大企業では「経営層と社員」の間に課題感がある 

HRプロ【図表3】課題のあるコミュニケーションはどこか(大企業)

 数多くの部門や事業所を持つ大企業でも、やはり部門間に課題を感じている。特徴的なのは、「経営層と社員」の間の課題感が、全体の数値より8ポイントほど大きいことだ。やはり社員数が多くなるほど、経営層と社員の距離は離れてしまうのだろうか。
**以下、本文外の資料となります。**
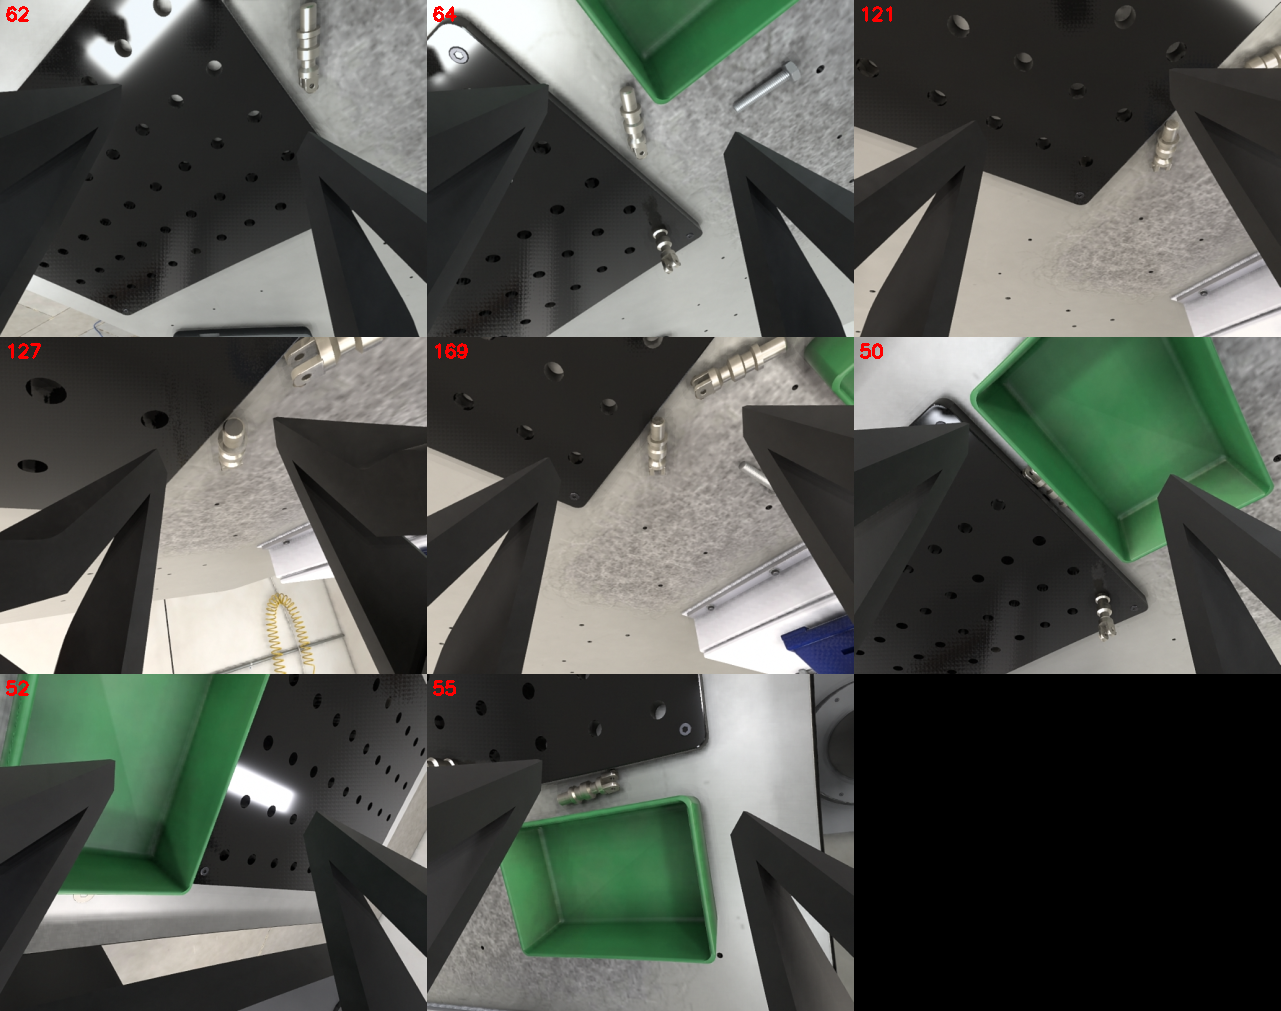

 多様な働き方をする社員とのコミュニケーション不全も

 コミュニケーション不全を感じる具体例を見てみよう。

【大企業】
・メール文化により、オーラルベースでのコミュニケーションが減った。(商社・流通)
・会話が少ない。飲みに行かない(誘われない)。個人志向が強い(特に若者)。会話がないから仕事のベクトルに齟齬が生じる。(情報・通信)
・経営層と社員の間では、事象のみ伝わり、本来の目的や意味や思いが伝わらない。(商社・流通)
・上長が忙しく席にいないことも多いため、メンバーとのコミュニケーションが十分でない。(メーカー)
・変化のスピードにコミュニケーションがついてきていない。(メーカー)
・担当する業務での関わりが無いと、あまりコミュニケーションをとる場が少ない。(メーカー)
・セキュリティを意識しすぎるあまり、必要情報にアクセスできない。(メーカー)

【中堅企業】
・会話の少ない環境。(サービス)
・経営者との間では、従業員へ説明なしに進めることが多く、噂や実施中に知ることが多い。(メーカー)
・組織が縦割りで、連携が取れていないと思うことが良くある。(メーカー)
・事業所間となると、管理職以上でないと話す機会がほとんどない。(情報・通信)
・自らの仕事に専念するあまり、他者の仕事・役割に対し、無関心であることが多い。(メーカー)
・出向者とプロパー社員の間に溝がある。(運輸・不動産・エネルギー)
・客先常駐者が多い。帰社日を利用し部門内のコミュニケーションはとれているが、部門間となると、きっかけを持つ社員同士以外は、コミュニケーションがない。(情報・通信)

【中小企業】
・メール、メッセンジャー、チャットなどを利用することが増え、顔を合わせて会話をする機会が減った。(メーカー)
・会社の方針等が不透明な状態のまま。知る人のみぞ知る、という状態になっている。(メーカー)
・上司が多忙すぎて部下の行動が見えていない。(商社・流通)
・情報伝達のスピード感がない。(メーカー)
・担当する仕事を越えてのやり取りが少なく、仕事における効率や人材の融通が損なわれている。(メーカー)
・営業の事業所と倉庫のロケーションが離れているためコミュニケーション不全が発生している。(メーカー)
・専門性の高い業務内容であるため、チームで仕事をせず、各々で業務を進めている。(情報・通信)
・フロアが別だったり、直行直帰でオフィスで働かない人も多かったりするので、コミュニケーションが電話だけになってしまうことも多い。(サービス)
・契約社員が他部門の情報を得る手段が口コミ以外にないため、社内にある技術やリソースの有効活用ができていない。(情報・通信)

 企業規模に関わらず、各社が抱く課題感は似通っている。特筆すべきは、「出向社員」「テレワーク社員」、「契約社員」とのコミュニケーションに課題感が生じていることだ。「働き方改革」により、今後ますます多様な働き方が増えてくる。企業人事にとって、避けては通れない課題となりそうだ。